Firstly, the firm can seek to organise production externally and not be directly involved in the process. It would then be able to concentrate on the marketing and the management of intellectual property rights; its resources will be being spent on brand-based marketing.

This has led to an economic phenomenon known generally as “franchising.” [8] 

Franchising became popular as it allows firms to achieve the optimal balance between marketing the goods/services of a company and actually providing the goods/services locally. A franchise has a unitary identity signified through the use of trademarks. Franchisees are given a license to sell the branded products/services of the franchisor. This phenomenon allows the franchisee to benefit from the centralised brand-based marketing carried out by the franchisor.

Franchising allows those best suited to ensure customer satisfaction at the point of delivery to focus only on the production element. The consumer is assured of the quality of the product because it is bearing the franchisor’s trademark, despite the products not being produced by the franchisee.

Due to the efficiency of this process, the potential profit for both franchisor and franchisee are huge; this explains the rise of “private label” or “own label” products in supermarkets and other retail-related branding.

公司品牌—Corporate Branding

We have seen a rise in corporate branding. This is where the company use their brand name to increase its product brand recognition. This technique allows for one advertisement campaign to be used for several different products, leading to economies of scope.

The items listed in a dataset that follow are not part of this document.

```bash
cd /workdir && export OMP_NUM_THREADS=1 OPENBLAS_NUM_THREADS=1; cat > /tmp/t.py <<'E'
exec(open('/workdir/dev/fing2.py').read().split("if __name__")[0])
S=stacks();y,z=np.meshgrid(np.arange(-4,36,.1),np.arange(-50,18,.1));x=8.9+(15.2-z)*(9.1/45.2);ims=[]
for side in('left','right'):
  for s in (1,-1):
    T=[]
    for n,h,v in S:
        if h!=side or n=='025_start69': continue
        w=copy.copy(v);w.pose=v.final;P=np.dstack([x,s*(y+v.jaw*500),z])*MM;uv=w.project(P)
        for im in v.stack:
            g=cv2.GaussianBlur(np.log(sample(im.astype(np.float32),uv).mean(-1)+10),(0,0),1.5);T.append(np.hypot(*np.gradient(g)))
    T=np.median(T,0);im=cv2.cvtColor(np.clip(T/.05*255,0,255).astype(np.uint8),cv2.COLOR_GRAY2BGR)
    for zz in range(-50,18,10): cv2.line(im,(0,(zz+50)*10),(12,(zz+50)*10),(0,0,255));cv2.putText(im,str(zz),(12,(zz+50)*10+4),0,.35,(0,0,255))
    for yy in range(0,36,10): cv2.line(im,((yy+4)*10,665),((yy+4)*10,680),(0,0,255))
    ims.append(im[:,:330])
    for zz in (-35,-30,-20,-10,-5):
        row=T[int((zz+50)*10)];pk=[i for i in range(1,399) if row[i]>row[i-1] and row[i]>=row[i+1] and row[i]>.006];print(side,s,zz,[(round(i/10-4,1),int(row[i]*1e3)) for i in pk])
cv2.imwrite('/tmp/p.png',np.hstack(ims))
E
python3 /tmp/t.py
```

To successfully use corporate branding there must be a holistic approach to brand management; all members of an organisation must behave in accordance with the desired brand identity. [9] Therefore, brand managers try to communicate their brand’s purpose and core values to employees clearly, in order to inspire them and guide their behaviour. Although each brand has a unique set of values, Harris et al argue that it is the “consistency of the perception of those values, as well as the nature of those values, that is an important characteristic of successful brands.” [10] 

For that reason, corporate marketers plan their strategies and incorporate both internal, pan-company marketing as well as the traditional, external marketing, resulting in optimising consumers’ satisfaction. [11] 

Virgin has been able to create a strong brand which it can use for the different services it has to offer. Within three years of its 2002 launch, Virgin Mobile USA attracted several million subscribers in a highly competitive market. It has done this by focussing its services on young consumers with simplified pricing and no contractual commitments etc., but also by the “irreverence of the Virgin brand.” [12] Also, Virgin Atlantic has attempted to transmit an image that their service is different, informal and friendly compared to its competitors. Virgin has managed to successfully build a strong corporate brand image for its services which it can use in its brand-based marketing campaigns.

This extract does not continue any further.